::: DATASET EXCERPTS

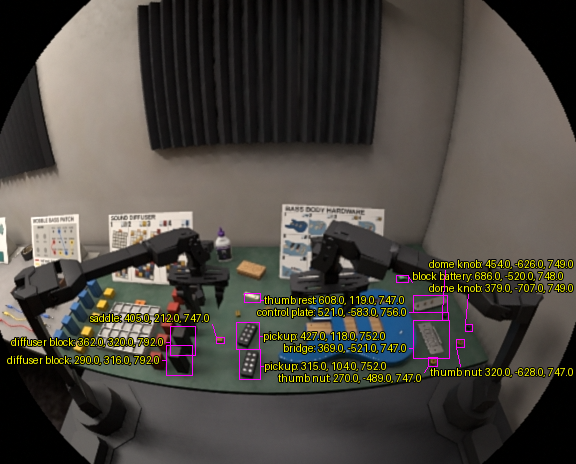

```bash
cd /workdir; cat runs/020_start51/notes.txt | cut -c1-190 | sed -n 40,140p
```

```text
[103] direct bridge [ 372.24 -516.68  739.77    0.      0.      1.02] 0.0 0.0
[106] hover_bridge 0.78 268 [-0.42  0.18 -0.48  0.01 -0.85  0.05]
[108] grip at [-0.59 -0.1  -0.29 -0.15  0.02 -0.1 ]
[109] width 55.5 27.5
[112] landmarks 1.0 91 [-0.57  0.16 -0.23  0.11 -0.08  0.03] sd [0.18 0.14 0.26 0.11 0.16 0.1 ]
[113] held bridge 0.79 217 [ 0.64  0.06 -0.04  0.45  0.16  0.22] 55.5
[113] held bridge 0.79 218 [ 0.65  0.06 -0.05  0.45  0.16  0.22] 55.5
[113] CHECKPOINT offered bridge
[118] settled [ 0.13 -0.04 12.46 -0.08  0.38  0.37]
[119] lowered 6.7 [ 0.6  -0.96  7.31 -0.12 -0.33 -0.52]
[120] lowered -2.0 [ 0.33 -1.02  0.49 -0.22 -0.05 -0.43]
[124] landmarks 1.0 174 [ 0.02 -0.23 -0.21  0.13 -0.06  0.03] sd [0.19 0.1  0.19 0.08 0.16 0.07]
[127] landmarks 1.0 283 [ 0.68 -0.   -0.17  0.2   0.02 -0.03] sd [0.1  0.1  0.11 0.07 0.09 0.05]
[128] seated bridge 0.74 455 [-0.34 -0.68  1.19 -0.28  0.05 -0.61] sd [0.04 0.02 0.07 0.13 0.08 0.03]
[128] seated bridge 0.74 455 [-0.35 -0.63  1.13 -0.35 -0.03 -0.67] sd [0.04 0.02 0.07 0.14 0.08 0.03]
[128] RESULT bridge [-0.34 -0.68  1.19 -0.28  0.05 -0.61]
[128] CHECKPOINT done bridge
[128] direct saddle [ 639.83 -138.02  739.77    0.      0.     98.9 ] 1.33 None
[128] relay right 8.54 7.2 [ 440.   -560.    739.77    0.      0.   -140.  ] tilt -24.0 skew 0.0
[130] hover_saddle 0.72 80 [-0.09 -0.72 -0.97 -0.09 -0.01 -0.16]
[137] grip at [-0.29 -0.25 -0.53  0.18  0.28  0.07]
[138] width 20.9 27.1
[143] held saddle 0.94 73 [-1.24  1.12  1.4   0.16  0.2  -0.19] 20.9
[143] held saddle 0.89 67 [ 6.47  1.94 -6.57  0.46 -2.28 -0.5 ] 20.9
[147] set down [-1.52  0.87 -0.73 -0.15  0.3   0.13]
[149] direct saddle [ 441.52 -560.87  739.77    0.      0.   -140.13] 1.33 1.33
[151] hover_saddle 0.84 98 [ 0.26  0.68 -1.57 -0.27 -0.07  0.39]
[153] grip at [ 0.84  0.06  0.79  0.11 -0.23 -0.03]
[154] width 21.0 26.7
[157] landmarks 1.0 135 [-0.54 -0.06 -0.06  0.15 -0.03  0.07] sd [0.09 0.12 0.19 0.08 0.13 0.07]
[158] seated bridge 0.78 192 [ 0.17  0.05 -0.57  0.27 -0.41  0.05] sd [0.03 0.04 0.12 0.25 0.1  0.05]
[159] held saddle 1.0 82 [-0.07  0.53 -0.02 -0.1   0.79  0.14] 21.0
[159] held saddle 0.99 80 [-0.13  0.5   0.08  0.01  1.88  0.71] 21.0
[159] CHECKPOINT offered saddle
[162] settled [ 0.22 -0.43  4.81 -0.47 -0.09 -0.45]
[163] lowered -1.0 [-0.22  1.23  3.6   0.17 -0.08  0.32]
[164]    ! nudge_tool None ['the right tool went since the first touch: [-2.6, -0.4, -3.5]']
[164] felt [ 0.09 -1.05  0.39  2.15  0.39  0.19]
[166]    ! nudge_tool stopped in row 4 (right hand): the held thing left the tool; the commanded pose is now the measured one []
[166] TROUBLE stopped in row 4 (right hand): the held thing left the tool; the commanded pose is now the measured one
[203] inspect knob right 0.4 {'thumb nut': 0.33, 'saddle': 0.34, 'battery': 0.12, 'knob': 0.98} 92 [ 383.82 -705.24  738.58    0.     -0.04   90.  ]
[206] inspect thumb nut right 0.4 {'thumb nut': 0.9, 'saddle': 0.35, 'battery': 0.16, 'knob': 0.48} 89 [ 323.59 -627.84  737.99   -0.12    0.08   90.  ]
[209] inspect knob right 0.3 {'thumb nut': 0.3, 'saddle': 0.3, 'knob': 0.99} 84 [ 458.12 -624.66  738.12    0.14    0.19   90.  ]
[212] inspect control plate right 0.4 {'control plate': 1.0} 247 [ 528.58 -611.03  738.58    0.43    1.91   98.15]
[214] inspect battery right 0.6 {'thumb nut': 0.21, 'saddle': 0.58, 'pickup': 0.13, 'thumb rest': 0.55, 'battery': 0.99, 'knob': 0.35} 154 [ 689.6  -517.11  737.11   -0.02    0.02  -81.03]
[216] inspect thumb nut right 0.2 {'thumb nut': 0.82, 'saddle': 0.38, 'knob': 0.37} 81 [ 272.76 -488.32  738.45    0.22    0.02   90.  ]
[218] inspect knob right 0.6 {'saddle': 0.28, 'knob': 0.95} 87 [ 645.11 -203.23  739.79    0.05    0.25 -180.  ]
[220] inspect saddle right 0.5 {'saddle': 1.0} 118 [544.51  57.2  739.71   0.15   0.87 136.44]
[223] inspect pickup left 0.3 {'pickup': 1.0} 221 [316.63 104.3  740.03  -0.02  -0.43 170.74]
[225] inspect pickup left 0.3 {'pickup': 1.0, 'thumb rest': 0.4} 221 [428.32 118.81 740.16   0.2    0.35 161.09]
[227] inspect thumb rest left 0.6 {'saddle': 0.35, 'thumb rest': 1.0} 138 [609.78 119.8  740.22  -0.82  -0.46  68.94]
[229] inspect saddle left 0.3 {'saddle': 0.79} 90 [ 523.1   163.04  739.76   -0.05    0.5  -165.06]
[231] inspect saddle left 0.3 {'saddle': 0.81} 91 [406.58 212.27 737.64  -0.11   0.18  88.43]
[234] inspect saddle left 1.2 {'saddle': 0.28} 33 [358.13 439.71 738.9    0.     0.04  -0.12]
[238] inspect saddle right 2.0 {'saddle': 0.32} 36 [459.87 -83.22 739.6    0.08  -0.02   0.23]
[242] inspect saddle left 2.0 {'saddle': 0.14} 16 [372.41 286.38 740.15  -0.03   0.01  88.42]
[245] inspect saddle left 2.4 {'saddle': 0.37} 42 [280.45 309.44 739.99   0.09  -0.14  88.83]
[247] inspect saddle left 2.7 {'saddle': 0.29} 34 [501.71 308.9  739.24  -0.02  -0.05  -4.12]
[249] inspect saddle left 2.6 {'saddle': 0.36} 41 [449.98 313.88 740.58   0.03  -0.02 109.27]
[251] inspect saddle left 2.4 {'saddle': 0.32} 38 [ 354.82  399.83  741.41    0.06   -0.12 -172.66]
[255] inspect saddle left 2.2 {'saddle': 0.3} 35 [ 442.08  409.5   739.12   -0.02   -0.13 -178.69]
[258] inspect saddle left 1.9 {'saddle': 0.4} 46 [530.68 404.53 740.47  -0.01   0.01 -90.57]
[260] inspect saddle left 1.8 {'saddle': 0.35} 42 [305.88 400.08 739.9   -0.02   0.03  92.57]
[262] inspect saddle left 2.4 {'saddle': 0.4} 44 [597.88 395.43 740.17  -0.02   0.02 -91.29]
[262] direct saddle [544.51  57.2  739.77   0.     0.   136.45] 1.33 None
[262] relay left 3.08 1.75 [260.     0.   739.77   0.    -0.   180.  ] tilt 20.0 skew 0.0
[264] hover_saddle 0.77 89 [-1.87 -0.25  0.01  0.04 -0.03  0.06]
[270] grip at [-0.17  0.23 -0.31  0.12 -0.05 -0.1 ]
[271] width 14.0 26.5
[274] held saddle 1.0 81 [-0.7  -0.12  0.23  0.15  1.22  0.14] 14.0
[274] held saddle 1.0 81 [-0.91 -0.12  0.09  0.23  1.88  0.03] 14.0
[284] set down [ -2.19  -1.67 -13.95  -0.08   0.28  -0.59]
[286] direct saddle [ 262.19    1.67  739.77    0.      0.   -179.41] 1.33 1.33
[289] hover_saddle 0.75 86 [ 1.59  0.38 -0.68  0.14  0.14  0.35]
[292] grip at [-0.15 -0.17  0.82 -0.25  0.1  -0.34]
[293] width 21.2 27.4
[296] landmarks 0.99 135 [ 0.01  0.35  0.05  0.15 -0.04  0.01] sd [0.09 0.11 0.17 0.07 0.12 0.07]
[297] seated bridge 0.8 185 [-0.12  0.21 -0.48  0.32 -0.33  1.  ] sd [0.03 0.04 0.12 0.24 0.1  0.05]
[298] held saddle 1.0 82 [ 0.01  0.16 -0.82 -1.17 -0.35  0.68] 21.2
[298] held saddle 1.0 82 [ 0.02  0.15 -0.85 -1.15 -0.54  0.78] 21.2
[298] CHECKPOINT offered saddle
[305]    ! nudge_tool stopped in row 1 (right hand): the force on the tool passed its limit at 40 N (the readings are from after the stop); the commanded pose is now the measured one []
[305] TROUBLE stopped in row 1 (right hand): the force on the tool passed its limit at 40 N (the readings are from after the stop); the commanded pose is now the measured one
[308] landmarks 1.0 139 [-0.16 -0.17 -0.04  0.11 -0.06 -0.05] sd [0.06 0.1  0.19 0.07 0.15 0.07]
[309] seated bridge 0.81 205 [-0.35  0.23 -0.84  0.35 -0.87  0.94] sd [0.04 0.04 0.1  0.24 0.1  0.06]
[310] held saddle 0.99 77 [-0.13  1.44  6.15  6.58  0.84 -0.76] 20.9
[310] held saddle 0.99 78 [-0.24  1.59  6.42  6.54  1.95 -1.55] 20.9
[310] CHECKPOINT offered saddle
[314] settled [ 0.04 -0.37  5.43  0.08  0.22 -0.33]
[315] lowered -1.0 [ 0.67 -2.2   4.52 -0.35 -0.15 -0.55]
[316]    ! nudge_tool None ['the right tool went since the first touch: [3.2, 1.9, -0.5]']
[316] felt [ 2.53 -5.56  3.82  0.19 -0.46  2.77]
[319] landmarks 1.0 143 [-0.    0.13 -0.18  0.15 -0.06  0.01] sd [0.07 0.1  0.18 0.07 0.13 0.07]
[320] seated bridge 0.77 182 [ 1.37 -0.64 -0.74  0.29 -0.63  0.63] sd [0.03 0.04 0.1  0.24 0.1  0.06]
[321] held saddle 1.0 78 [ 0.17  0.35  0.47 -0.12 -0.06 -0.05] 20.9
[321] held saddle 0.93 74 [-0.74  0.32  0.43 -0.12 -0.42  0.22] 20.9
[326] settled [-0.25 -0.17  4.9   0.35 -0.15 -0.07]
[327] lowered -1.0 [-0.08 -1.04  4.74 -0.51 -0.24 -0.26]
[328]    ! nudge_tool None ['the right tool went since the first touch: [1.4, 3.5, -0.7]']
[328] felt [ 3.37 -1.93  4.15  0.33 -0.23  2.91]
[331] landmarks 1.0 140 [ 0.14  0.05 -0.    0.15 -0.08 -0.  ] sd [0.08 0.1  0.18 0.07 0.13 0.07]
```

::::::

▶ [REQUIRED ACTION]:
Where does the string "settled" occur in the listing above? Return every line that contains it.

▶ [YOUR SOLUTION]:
[118] settled [ 0.13 -0.04 12.46 -0.08  0.38  0.37]
[162] settled [ 0.22 -0.43  4.81 -0.47 -0.09 -0.45]
[314] settled [ 0.04 -0.37  5.43  0.08  0.22 -0.33]
[326] settled [-0.25 -0.17  4.9   0.35 -0.15 -0.07]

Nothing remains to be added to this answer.